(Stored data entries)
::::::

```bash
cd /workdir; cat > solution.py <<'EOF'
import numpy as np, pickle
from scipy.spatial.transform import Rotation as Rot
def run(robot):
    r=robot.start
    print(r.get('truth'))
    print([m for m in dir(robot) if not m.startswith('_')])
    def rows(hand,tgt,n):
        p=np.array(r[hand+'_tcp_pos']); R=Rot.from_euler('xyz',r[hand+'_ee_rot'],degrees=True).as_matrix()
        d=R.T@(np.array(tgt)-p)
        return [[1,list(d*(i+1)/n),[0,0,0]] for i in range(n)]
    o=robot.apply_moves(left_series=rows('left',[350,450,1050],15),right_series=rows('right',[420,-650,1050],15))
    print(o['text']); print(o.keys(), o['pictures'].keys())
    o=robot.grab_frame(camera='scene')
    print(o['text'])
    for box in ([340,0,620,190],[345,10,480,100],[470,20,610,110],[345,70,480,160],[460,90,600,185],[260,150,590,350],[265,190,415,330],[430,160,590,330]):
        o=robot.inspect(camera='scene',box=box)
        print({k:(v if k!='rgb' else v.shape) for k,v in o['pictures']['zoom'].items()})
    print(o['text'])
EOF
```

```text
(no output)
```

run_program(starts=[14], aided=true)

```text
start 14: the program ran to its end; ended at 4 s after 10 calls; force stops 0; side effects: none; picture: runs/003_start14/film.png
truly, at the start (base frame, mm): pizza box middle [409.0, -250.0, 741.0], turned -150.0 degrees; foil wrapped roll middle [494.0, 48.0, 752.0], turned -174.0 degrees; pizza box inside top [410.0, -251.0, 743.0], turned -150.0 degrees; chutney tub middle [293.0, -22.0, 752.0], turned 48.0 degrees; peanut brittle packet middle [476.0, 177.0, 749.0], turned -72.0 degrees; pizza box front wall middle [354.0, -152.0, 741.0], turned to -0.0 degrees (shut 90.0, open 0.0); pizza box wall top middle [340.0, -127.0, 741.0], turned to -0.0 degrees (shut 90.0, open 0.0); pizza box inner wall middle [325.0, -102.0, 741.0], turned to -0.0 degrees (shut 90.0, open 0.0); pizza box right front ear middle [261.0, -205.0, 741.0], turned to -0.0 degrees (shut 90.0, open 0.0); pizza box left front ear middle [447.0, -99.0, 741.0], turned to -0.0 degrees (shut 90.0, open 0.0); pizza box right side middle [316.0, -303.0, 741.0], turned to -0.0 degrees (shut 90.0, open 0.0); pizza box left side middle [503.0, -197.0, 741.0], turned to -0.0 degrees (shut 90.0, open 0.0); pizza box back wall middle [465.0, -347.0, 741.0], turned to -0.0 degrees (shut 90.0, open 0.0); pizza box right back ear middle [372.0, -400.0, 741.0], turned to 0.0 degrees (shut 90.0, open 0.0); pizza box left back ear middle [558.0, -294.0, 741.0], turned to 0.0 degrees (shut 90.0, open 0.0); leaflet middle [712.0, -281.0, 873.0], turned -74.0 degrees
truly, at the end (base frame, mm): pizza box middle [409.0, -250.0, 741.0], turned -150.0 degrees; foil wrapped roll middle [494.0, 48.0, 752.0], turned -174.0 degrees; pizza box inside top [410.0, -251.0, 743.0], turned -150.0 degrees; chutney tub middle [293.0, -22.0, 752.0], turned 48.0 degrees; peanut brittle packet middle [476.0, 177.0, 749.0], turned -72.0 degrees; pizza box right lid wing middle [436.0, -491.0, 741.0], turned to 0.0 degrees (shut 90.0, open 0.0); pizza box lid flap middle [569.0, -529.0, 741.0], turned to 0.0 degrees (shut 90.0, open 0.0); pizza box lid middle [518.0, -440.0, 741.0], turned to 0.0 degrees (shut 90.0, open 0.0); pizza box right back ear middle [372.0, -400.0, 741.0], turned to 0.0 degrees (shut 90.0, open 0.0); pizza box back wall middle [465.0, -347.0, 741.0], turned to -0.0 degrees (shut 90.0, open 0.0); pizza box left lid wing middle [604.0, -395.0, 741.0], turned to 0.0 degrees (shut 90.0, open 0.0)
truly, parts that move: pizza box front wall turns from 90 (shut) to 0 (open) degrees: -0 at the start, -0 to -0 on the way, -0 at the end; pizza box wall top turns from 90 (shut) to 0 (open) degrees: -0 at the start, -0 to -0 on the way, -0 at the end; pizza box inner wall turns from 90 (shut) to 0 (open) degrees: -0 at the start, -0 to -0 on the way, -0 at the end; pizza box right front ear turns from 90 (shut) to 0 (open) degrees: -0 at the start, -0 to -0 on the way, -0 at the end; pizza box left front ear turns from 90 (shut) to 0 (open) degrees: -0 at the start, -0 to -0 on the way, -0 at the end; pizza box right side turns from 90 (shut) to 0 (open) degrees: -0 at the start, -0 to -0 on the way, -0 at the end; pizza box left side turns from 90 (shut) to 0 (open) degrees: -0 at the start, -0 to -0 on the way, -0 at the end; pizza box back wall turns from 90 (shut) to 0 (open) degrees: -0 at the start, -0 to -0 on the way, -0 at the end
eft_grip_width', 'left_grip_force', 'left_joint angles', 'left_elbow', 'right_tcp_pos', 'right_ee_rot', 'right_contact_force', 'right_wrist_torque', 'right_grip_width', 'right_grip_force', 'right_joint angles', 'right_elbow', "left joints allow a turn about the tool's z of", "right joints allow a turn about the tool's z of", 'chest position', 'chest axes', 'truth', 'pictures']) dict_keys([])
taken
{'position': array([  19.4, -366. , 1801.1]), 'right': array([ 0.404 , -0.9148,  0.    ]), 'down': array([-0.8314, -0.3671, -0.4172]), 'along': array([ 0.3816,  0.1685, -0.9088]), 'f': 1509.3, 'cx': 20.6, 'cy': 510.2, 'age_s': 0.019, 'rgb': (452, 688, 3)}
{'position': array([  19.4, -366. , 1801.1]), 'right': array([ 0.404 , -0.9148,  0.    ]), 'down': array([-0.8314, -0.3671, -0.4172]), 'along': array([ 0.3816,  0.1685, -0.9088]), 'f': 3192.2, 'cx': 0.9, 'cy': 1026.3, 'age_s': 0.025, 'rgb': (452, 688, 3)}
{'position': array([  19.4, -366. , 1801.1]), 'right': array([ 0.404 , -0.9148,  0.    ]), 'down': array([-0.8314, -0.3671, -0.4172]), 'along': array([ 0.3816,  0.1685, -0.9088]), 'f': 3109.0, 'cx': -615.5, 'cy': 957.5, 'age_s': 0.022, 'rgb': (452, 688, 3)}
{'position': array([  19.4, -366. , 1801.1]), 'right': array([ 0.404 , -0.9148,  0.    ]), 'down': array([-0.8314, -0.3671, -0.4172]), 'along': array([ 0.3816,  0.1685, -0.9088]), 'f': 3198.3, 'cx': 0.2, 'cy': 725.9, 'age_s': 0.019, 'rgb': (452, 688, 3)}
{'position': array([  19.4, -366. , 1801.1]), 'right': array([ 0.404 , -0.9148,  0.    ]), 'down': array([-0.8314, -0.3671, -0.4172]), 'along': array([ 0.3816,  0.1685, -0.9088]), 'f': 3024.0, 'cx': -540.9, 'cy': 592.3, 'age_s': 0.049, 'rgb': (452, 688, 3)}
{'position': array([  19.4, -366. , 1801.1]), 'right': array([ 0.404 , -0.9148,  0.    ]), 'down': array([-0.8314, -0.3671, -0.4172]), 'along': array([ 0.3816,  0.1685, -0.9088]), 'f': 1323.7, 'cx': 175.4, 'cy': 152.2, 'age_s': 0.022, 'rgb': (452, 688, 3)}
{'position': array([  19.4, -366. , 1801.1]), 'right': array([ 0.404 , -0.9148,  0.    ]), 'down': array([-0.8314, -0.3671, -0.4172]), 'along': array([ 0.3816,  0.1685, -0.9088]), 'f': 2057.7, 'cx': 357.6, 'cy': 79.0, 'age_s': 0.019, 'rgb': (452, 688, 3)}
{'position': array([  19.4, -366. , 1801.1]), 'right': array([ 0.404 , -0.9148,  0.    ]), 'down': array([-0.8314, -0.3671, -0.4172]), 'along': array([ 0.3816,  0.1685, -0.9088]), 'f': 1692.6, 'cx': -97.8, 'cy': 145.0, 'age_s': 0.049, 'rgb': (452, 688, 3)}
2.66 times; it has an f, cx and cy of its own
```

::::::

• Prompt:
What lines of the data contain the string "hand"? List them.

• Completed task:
    def rows(hand,tgt,n):
        p=np.array(r[hand+'_tcp_pos']); R=Rot.from_euler('xyz',r[hand+'_ee_rot'],degrees=True).as_matrix()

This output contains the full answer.